When New York Times best-selling inspirational author and columnist Marjorie Rose Holmes ’31, who was often called “the patron saint of housewives,” died on March 13, 2002, at the age of 91 she had penned 32 books with 20 million copies in print.

Her books included a fictional trilogy of the life of Mary and Joseph, with the first book, Two from Galilee, becoming one of the 10 bestselling novels of 1972. The New York Times once wrote that Holmes created “whole books of prayers that sell like sin.”

Over the years, Holmes contributed articles to many national publications including McCall’s, Reader’s Digest, and Ladies’ Home Journal. She also wrote columns for the Washington Evening Star and Woman’s Day and was a contributing editor for Guideposts. In 1963, Cornell bestowed the Alumni Achievement Award upon her, and in 1998 the college awarded her an honorary degree.

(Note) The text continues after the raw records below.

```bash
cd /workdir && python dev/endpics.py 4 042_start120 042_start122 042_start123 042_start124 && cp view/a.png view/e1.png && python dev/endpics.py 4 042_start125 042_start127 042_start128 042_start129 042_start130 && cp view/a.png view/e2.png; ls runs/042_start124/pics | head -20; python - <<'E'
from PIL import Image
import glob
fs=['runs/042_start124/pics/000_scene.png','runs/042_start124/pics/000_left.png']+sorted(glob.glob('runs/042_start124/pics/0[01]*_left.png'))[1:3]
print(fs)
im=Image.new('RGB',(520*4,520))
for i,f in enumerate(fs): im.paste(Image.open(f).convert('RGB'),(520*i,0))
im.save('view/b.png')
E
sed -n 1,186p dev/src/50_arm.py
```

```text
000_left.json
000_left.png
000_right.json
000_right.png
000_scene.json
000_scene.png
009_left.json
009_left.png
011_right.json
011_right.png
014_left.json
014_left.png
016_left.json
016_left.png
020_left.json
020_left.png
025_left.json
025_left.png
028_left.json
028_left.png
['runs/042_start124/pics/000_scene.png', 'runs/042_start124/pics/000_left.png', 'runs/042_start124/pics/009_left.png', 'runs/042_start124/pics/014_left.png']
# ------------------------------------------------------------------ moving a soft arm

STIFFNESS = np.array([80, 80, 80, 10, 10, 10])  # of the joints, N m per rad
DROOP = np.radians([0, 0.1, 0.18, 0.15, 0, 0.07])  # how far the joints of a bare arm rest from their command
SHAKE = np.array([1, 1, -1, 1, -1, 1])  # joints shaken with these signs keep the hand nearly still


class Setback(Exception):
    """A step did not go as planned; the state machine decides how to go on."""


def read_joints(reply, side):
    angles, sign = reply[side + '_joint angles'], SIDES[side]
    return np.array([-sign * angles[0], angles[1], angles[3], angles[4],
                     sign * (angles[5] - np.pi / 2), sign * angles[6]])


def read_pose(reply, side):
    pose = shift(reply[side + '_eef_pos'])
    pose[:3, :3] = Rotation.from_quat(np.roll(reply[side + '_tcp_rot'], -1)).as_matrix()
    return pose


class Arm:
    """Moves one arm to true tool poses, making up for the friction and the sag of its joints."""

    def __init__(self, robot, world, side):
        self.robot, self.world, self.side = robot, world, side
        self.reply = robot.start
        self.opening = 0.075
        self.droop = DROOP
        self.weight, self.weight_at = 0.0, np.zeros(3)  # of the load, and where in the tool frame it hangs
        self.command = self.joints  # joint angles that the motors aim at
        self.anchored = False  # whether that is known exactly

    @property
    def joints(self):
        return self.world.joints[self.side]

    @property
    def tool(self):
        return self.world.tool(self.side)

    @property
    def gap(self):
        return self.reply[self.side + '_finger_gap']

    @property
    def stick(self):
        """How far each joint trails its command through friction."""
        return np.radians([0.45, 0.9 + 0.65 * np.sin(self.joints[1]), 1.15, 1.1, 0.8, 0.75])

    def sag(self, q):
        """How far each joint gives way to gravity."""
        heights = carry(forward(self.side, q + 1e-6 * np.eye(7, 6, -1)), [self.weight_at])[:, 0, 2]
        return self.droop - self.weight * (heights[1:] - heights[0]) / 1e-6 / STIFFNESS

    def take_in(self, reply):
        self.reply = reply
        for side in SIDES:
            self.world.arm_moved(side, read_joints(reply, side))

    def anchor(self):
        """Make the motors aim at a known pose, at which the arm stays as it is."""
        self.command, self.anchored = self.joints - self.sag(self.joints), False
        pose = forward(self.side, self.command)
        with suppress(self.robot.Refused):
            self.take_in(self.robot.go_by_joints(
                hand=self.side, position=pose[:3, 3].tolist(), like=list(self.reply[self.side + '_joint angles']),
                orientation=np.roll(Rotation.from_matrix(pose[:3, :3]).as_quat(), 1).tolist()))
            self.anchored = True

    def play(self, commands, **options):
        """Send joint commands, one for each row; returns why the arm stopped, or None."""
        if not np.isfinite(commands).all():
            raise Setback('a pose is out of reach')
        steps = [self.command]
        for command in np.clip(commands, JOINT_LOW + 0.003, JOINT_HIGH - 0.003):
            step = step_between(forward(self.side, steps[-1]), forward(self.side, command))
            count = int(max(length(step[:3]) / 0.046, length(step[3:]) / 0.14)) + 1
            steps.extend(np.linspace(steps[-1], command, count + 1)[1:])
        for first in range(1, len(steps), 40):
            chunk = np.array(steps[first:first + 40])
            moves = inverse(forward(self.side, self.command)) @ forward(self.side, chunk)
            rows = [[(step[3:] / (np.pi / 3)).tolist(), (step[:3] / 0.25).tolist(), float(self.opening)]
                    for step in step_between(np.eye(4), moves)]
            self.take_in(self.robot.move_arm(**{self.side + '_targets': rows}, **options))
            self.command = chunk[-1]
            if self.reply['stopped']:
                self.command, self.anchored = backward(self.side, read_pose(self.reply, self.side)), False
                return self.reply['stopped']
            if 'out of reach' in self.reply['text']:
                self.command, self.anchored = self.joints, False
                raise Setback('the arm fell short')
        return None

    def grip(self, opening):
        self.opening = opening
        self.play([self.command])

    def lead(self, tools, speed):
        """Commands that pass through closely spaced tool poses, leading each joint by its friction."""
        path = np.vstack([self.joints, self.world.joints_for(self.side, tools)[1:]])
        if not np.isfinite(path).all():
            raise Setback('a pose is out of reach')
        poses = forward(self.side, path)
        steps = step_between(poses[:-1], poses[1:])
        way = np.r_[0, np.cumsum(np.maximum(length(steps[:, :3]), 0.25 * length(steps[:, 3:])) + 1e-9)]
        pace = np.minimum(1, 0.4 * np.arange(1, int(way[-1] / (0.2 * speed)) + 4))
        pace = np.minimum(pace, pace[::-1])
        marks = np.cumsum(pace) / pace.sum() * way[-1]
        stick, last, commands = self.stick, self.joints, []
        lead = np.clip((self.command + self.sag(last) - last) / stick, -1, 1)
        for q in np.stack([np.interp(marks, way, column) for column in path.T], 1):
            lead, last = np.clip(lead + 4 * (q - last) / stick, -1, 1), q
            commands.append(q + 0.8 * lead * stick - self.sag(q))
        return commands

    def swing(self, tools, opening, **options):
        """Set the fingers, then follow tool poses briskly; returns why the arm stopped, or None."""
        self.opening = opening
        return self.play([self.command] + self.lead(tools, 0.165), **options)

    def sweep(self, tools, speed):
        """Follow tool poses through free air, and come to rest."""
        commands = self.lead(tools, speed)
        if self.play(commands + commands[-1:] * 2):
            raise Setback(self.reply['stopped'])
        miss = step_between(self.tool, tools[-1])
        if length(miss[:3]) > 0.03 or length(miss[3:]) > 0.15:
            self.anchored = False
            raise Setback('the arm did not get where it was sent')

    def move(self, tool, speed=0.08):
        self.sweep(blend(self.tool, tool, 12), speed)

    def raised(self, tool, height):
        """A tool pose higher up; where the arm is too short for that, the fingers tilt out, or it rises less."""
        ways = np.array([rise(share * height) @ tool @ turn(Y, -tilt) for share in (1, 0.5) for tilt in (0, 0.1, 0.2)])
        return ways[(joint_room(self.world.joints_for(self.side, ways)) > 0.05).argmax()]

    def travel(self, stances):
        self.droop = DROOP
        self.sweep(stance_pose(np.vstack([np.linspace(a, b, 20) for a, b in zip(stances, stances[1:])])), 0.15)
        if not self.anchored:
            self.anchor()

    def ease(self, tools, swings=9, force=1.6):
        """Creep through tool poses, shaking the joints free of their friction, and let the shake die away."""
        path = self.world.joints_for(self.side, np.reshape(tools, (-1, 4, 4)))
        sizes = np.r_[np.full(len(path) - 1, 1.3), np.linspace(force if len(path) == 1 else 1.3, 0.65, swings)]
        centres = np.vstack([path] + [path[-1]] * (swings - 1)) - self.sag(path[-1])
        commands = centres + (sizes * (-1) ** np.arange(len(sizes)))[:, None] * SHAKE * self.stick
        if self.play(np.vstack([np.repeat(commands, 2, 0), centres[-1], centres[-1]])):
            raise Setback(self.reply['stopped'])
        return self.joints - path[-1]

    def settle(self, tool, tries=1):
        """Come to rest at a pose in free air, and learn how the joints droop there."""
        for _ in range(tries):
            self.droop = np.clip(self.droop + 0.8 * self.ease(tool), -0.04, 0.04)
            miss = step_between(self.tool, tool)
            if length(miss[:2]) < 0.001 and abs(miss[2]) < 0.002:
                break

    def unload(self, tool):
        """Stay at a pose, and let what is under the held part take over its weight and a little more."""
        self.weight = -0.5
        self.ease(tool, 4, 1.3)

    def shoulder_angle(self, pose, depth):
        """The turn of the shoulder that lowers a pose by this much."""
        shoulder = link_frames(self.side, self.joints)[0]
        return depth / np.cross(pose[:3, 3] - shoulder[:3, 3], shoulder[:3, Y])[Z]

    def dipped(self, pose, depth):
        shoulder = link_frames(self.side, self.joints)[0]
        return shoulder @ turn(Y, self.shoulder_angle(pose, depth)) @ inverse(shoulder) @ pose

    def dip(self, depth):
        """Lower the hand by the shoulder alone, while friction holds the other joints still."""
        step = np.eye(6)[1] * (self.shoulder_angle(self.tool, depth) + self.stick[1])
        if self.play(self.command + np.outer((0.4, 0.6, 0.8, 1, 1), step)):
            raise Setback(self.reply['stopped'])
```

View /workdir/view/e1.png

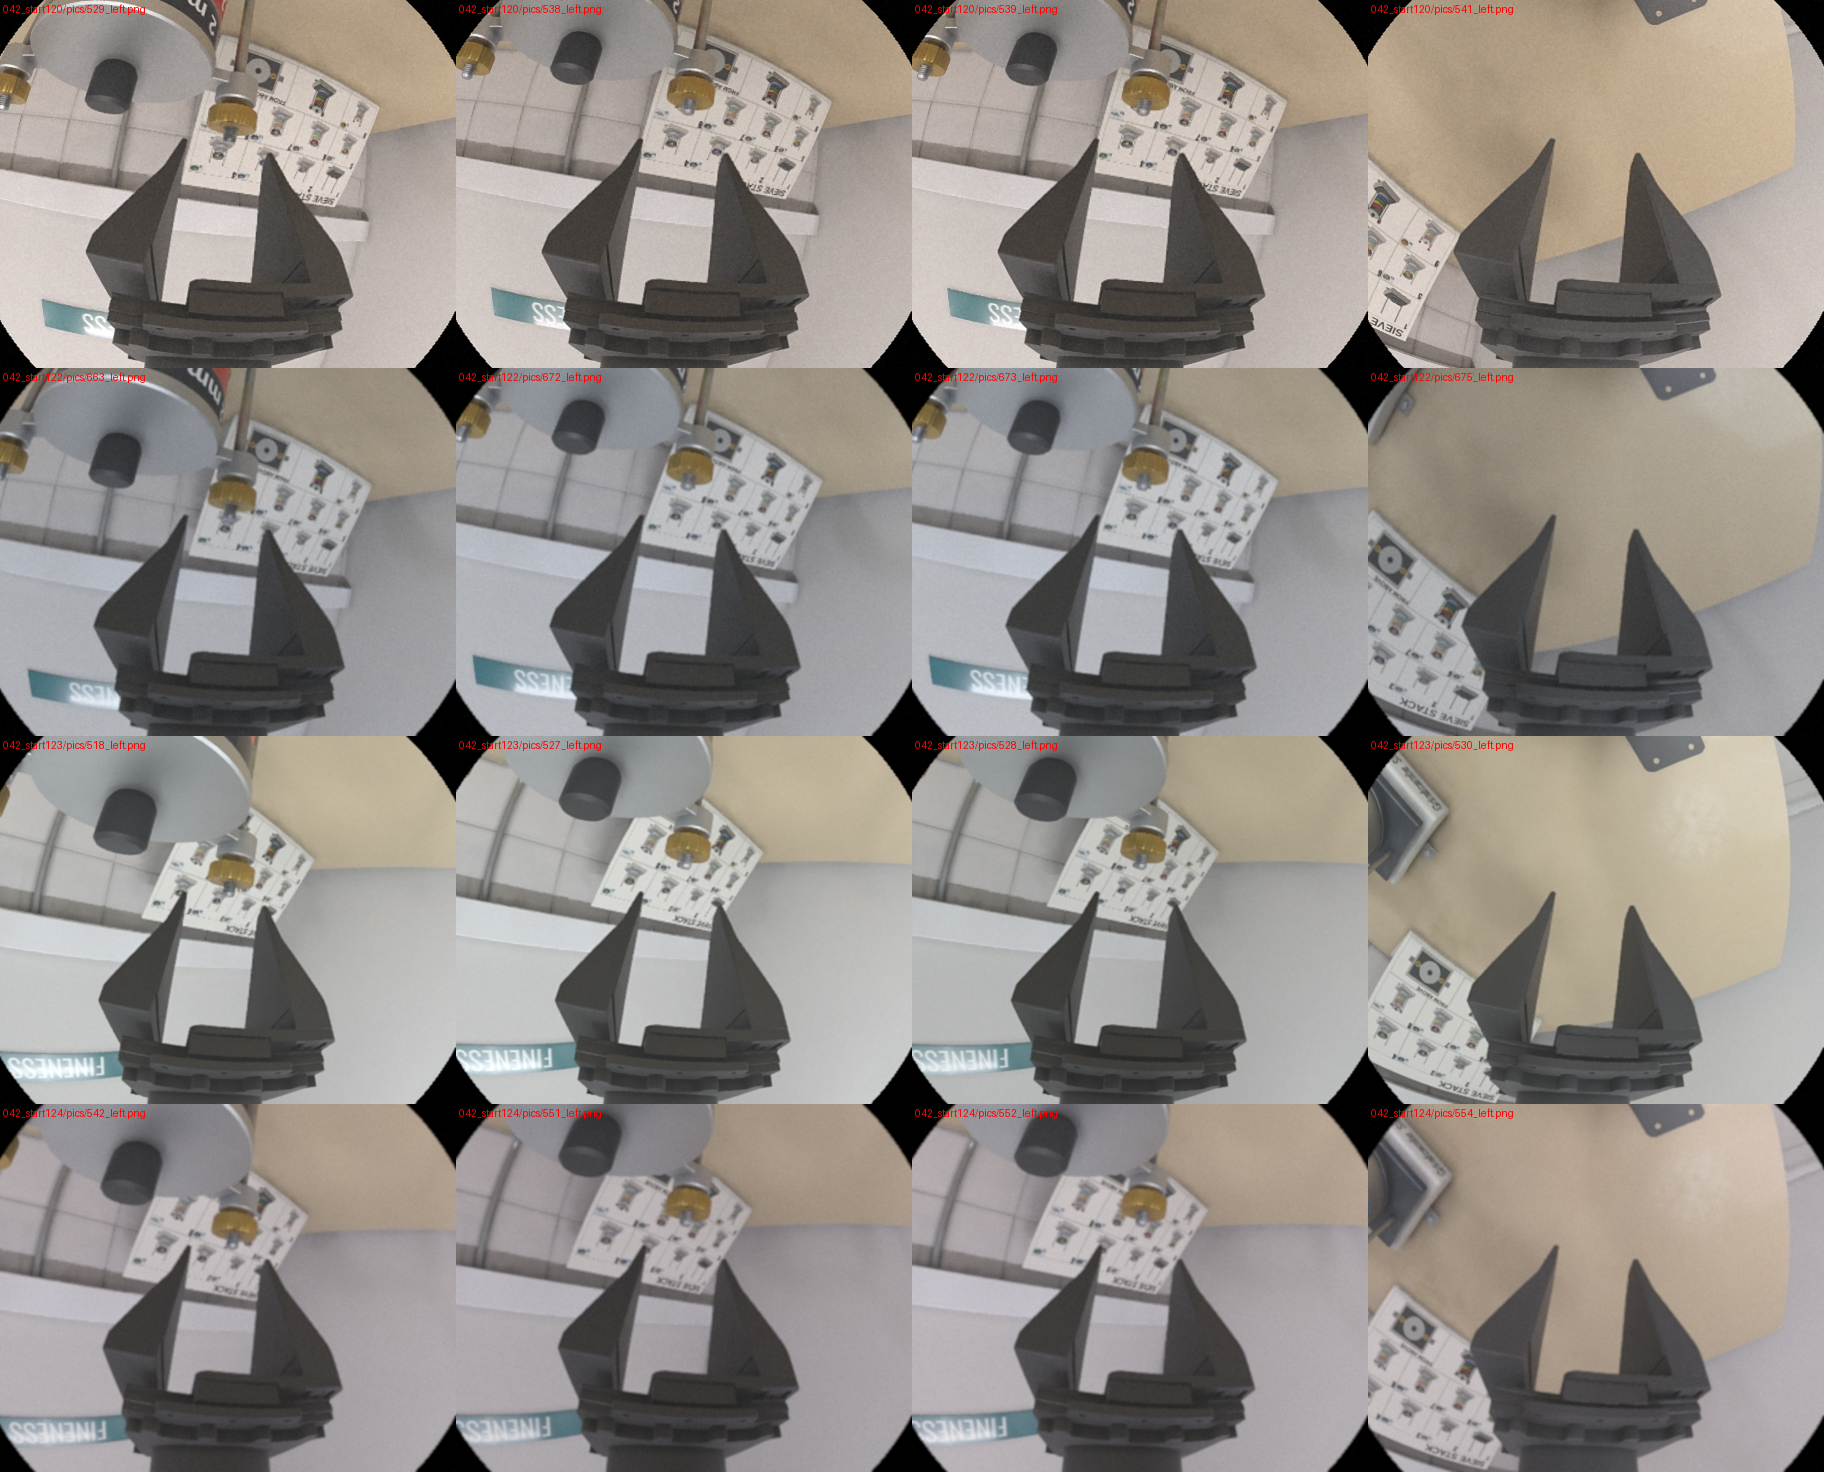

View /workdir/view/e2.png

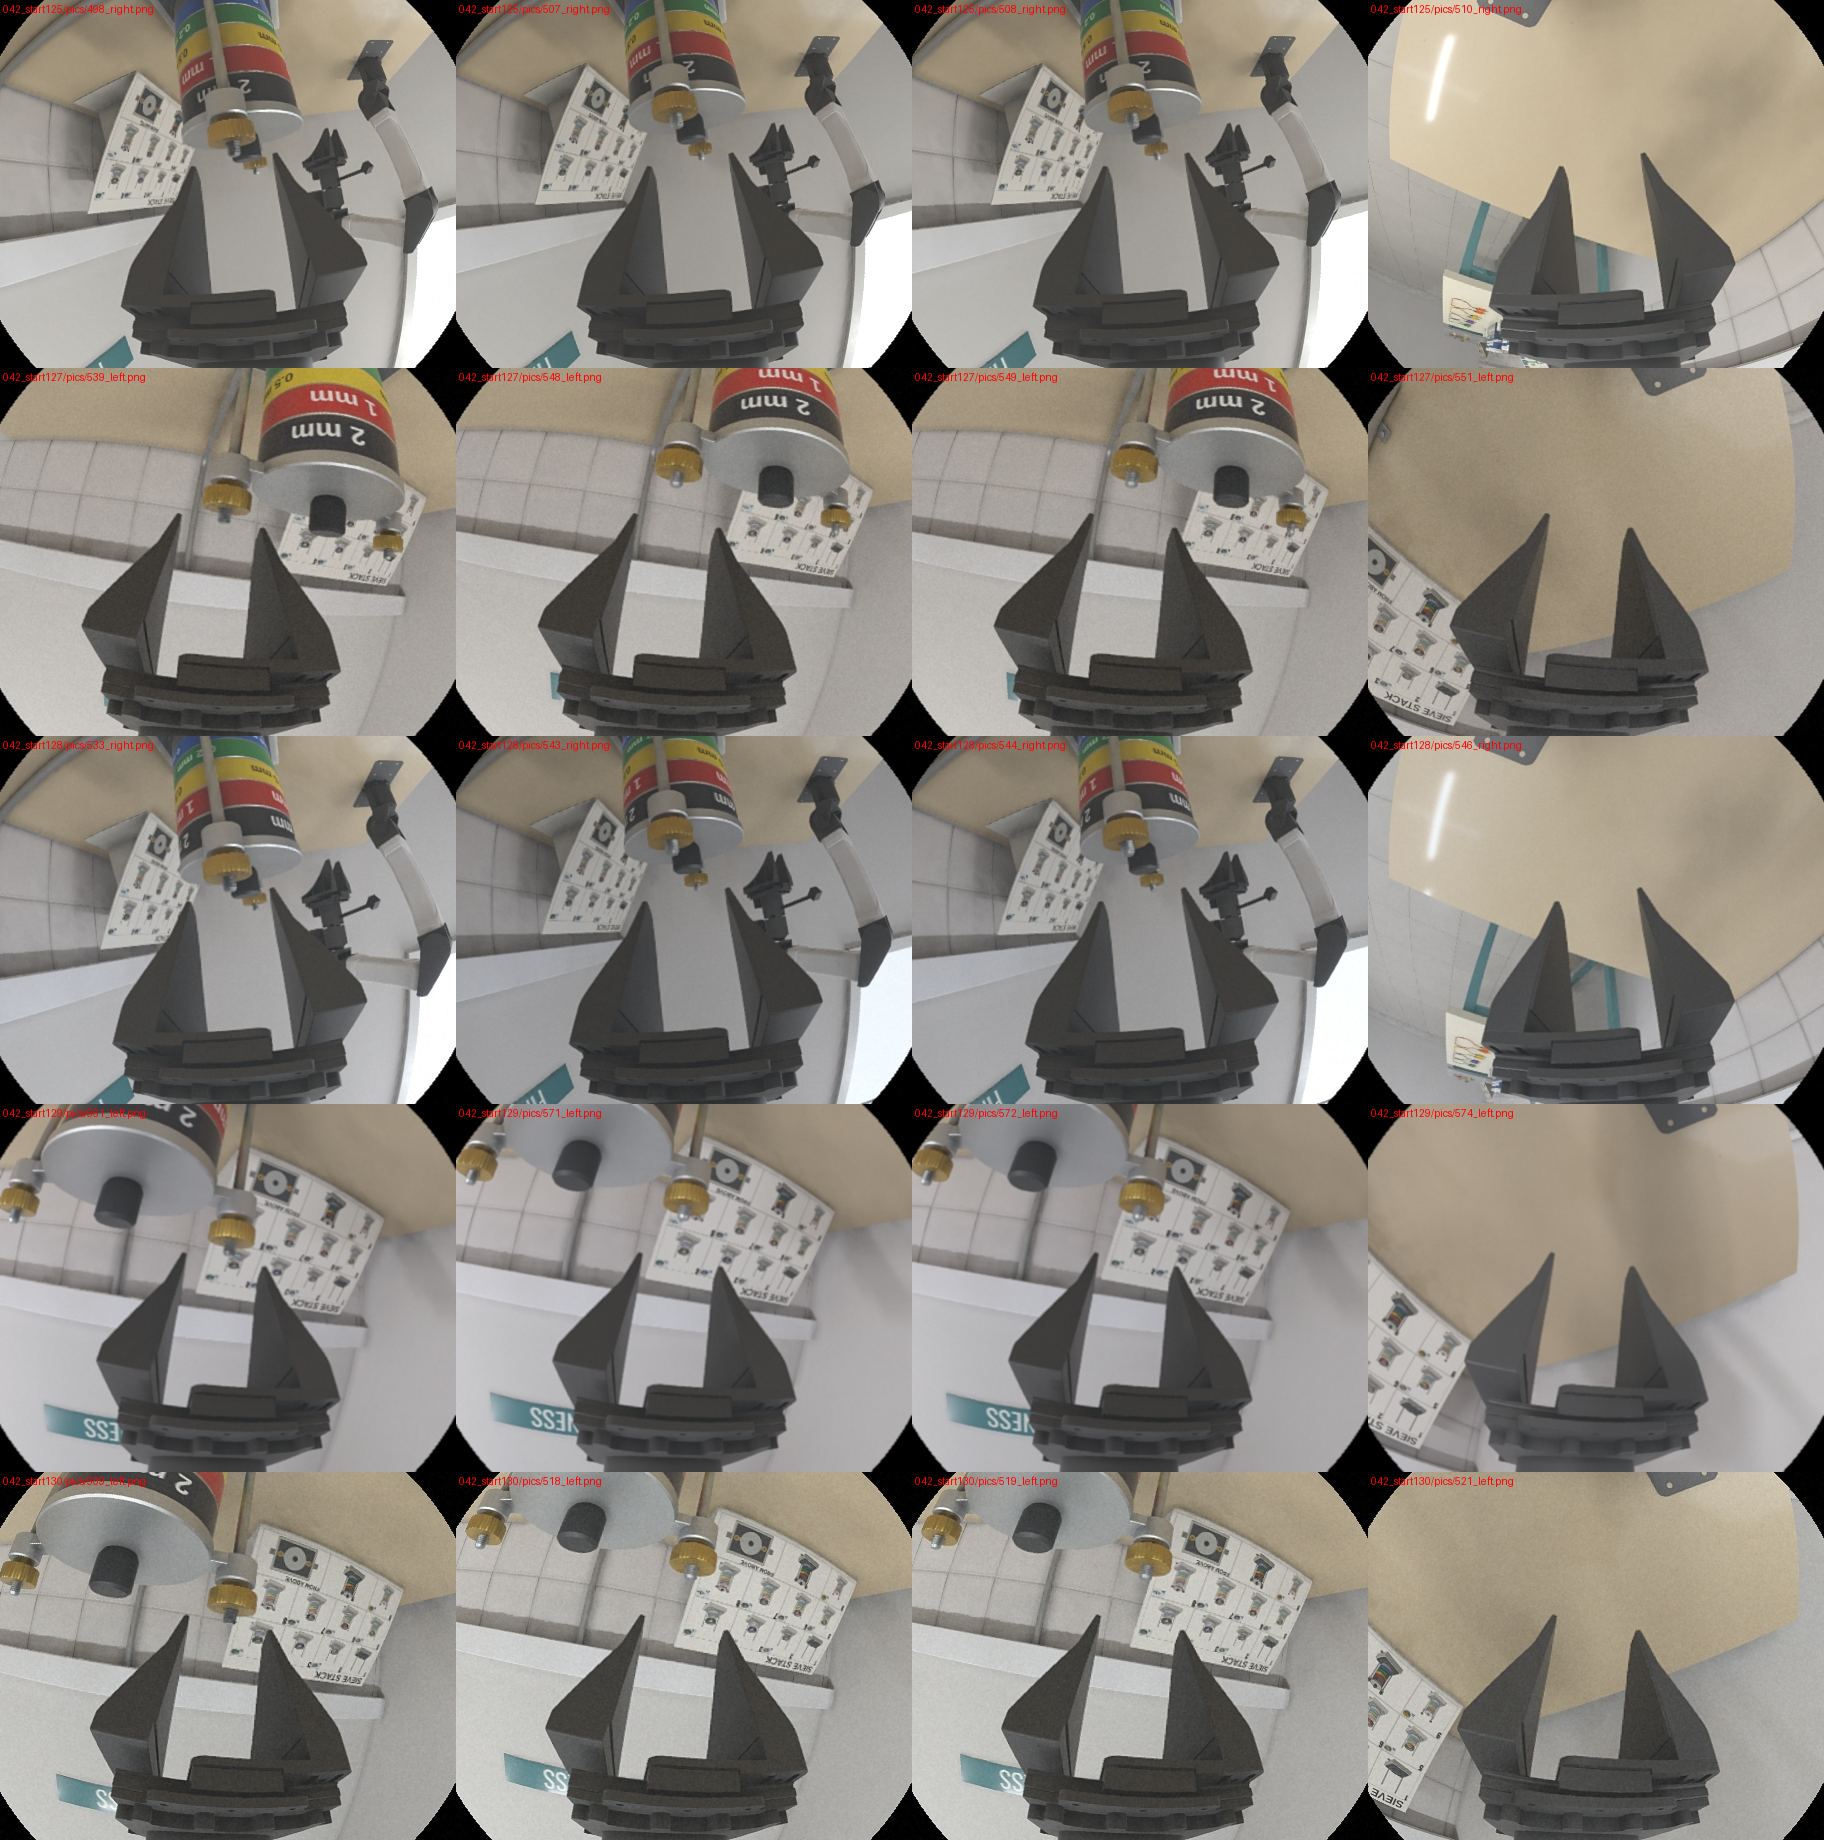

Holmes was born in Storm Lake, Iowa, where she spent two years at Buena Vista College before enrolling at Cornell, primarily because of the literary magazine, “The Husk,” edited by Toppy Tull. With his assistance, she began to sell her poems, the first to pulp magazine Weird Tales for $7.

She went on to write short stories, essays, and poems and even worked in radio. After her first husband, Lynn Mighell, died of cancer in 1979, she wrote To Help You Through the Hurting about handling grief. George Schmieler, a reader who found comfort in that book after his wife’s death, contacted Holmes and the two were later married.

Holmes also taught writing and frequently lectured at the University of Maryland, Catholic University, and Georgetown University.